Jackalopes have been a fixture of Texas mythos for as long as I can remember. So too have monsters such as El Chupacabra and unexplained phenomena such as the Marfa Lights. I had to know if the tales of my childhood were real, so in honor of All Hallow’s Eve when things go bump in the night, I went in search of Texas cryptids.
The jackalope is a giant jackrabbit with antlers. It is said to roam free in the Texas wilderness, in search of what, I don’t know, but I’m guessing it’s looking for giant carrots or to settle a score with Elmer Fudd.
I did an Internet search of jackalopes and learned that rabbits occasionally suffer from something called Shope’s papilloma virus, which causes horned tumors around their skulls and faces. It is believed that rabbits with Shope’s might have been the catalyst for the jackalope legend.
I don’t recommend you do an image search. The photos I found were enough to gag a buzzard off a gut wagon.
The jackalope is real. Sort of. In a round-about, weird, disease-pathology kind of way. They aren’t the large, lumbering, wild-eyed killer beasts of Texas lore. But they’re certainly something to behold. And the jackrabbit that lives near the III Corps headquarters at Fort Hood is worth writing about based on his sheer size. I have seen him hopping across the lawn outside the newsroom window and, from what I can see, he’s not somebody to mess with in the parking lot after dark.
El Chupacabra has been around as long as I can remember. We don’t really know what it is, but we know what it does, based on the bloodless remains of goats and other farm animals the thing allegedly has attacked. “Chupacabra” literally translates from Spanish to English as “goat sucker.”
I think it’s more likely to be a mix between a pit bull terrier and a Texas divorce lawyer, but then that combination is less crossbreeding than it is inbreeding.
There have been reports that El Chupacabra has been discovered; that it is indeed the hybrid offspring of a canid creature and…something. There’s photographic evidence of something that looks more like a giant shaved rat. But is it the real thing? I’m not gonna sit out on a South Texas pasture to find out, that’s for sure.
When I lived in Dallas, there was the legend of the Goat Man of White Rock Lake.
Supposedly, the Goat Man is 7-feet tall, hairy, stands upright and sports the horns and hooves of a goat. He likes to throw things at people to drive them off his feeding grounds. No one has ever said on what the Goat Man feeds. I’m guessing fish, since White Rock Lake is known for its crappie and bass.
From the description, he sounds more like a University of North Texas art major. At any rate, I never saw him the entire decade I lived there, but apparently he got over to Lake Worth a time or two, since a similar monster has been seen there. At any rate, he might want to watch out for El Chupacabra.

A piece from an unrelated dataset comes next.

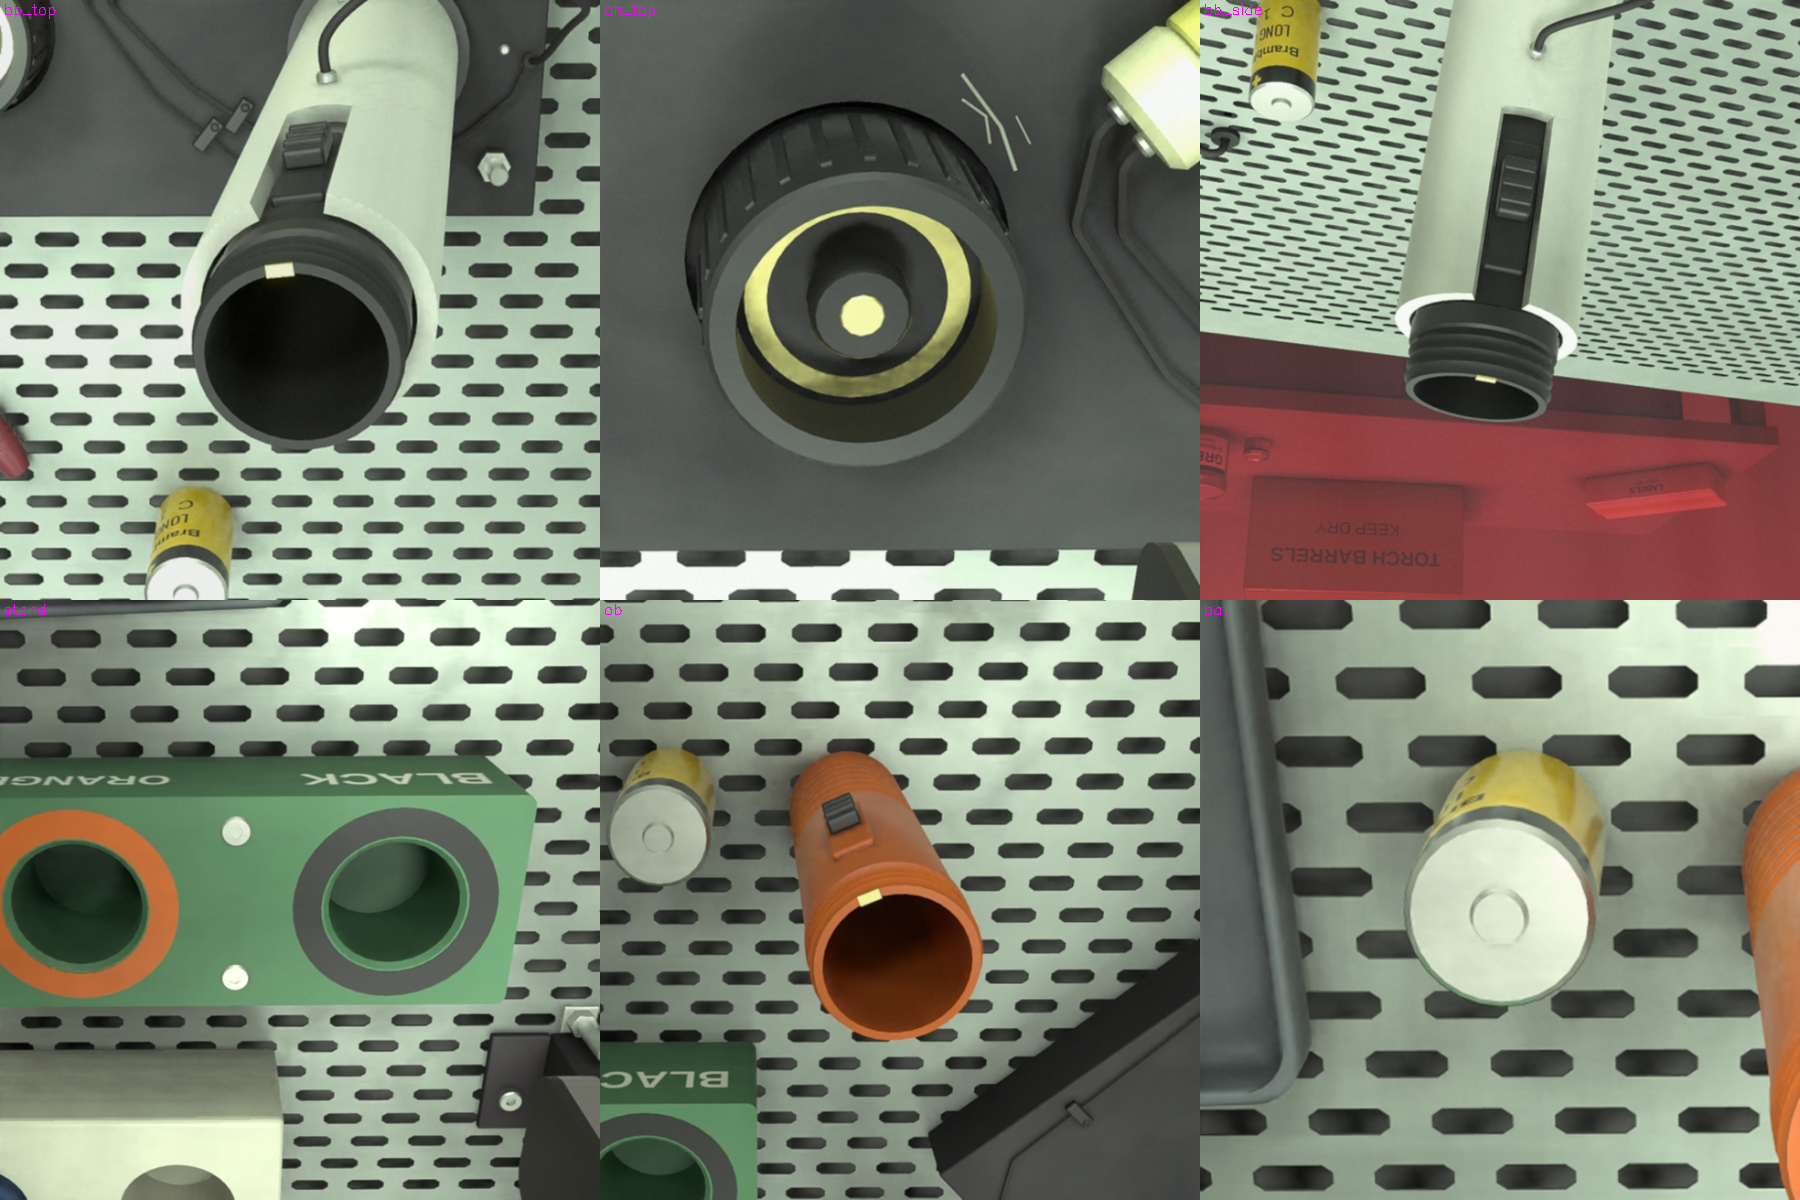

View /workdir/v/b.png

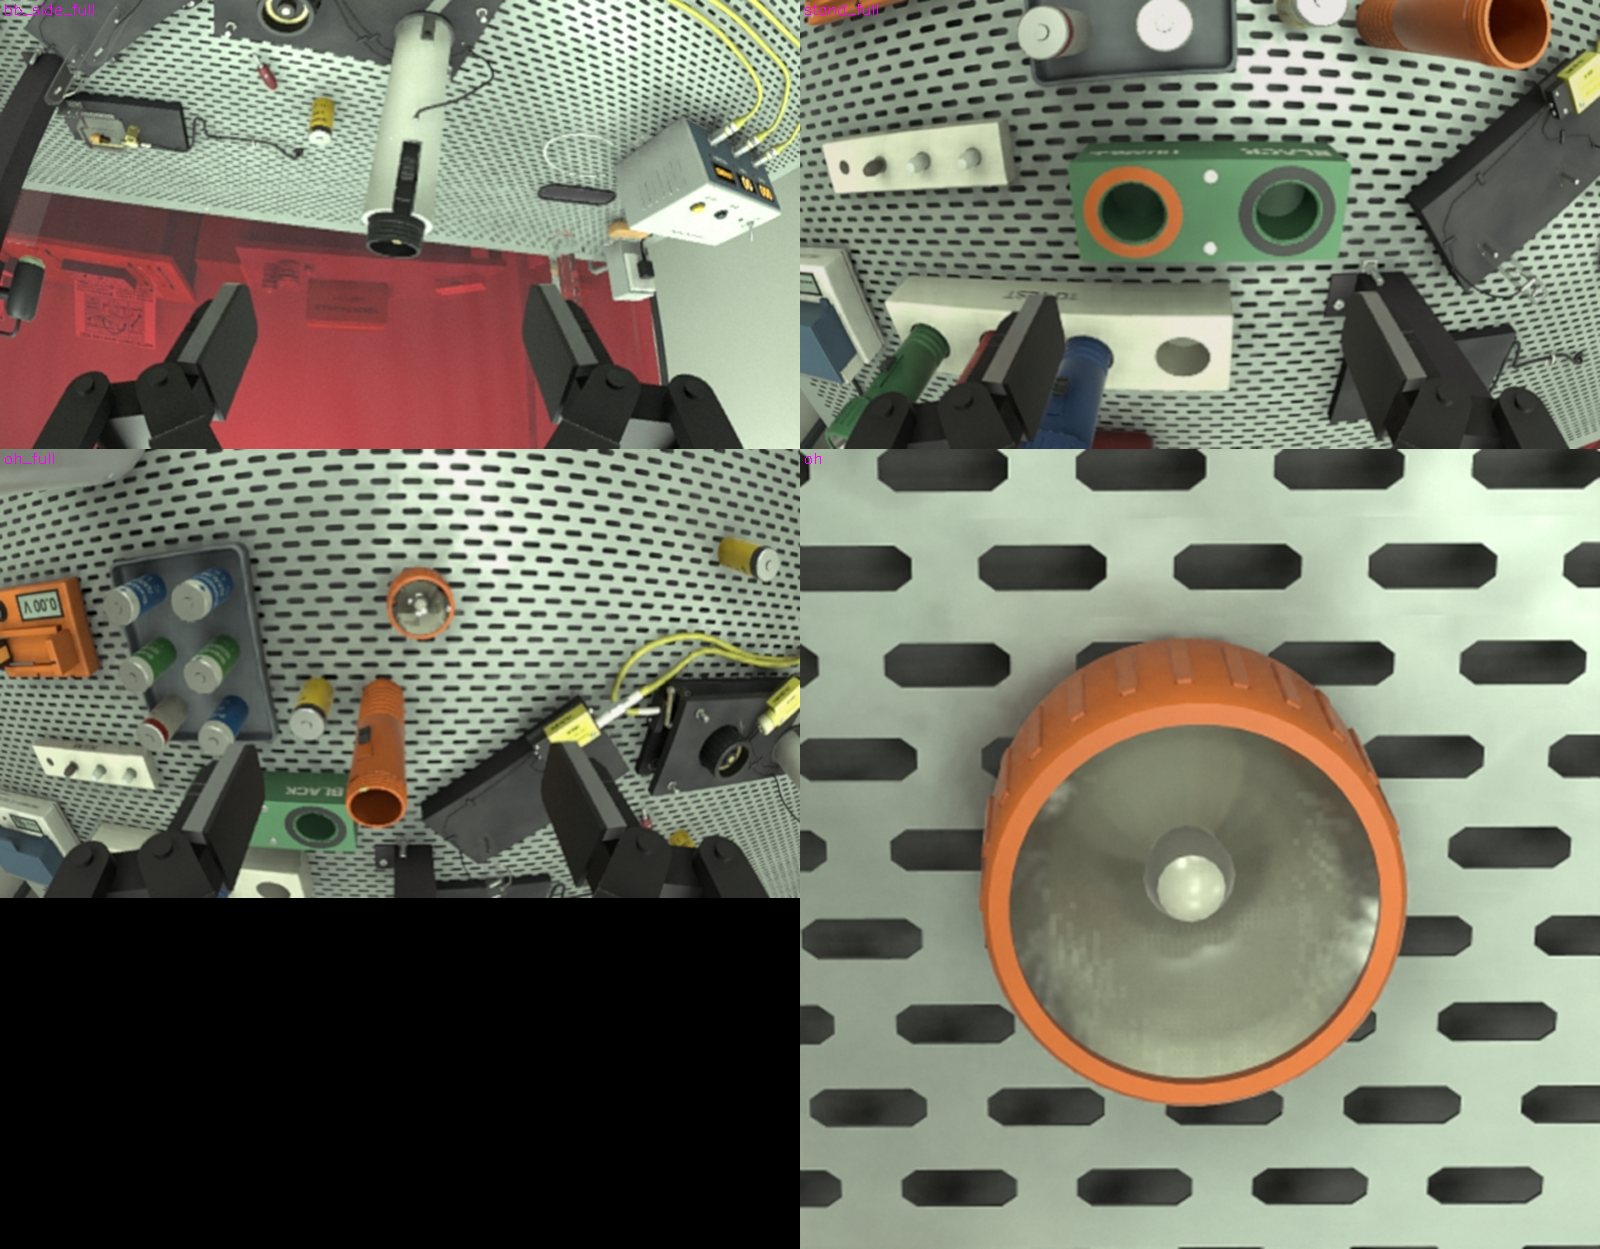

Of the natural phenomena in Texas, the Marfa Lights, or Marfa Ghost Lights, are the most famous.
For more than 100 years, folks have seen something strange about nine miles east of Marfa. The lights have been described as fireworks without the smoke or sound.
Scientists have tried to explain them. Some folks believe they’re UFOs. Others think they’re the spirits of the Apaches wandering the Chinati Mountains. The city of Marfa simply acknowledges the lights with a festival every Labor Day weekend. I guess if you can’t explain it, celebrate it.
Cryptids and little green men notwithstanding, some folks are more concerned with the native Texas critters that have been documented as real.
Tim Swaggerty, an acquaintance of mine, was a park ranger at Lake Arrowhead State Park near Wichita Falls for a time. While there, he was quizzed by some visitors from Scotland about prairie dogs.
“Are they dangerous?” one of the tourists asked in a thick Scots brogue.
“Umm…well, they’ve been known to carry plague because they’re rodents, essentially. But immediately dangerous? Not really,” Swaggerty said.
“Rodents, ye say?” the other tourist responded. “Oh! Glad tae hear that! We envisioned packs of ravenous dogs roaming the Texas prairie! We were fearin’ frae our lives!”
Swaggerty assured the Scottish visitors the most they had to worry about with regard to prairie dogs was stepping in a hole and wrenching an ankle.
Texas also is known for its bats. Austin is home to Mexican free-tailed bats, particularly at the Congress Street Bridge. The best time to see them is in the spring and summer. If you go to see the bats, you’ll want to stand back a bit from their flight path. The bats aren’t particular where they relieve themselves and you might come home with a souvenir you really didn’t want.
Real or myth, cryptids capture our imaginations, and I, too, have personally witnessed the existence of a hitherto myth right here in Central Texas. Last June, my air conditioning died. I called a repairman who actually showed up when he said he would and fixed my A/C correctly the first time for the price originally quoted to me.
I know. I couldn’t believe it, either.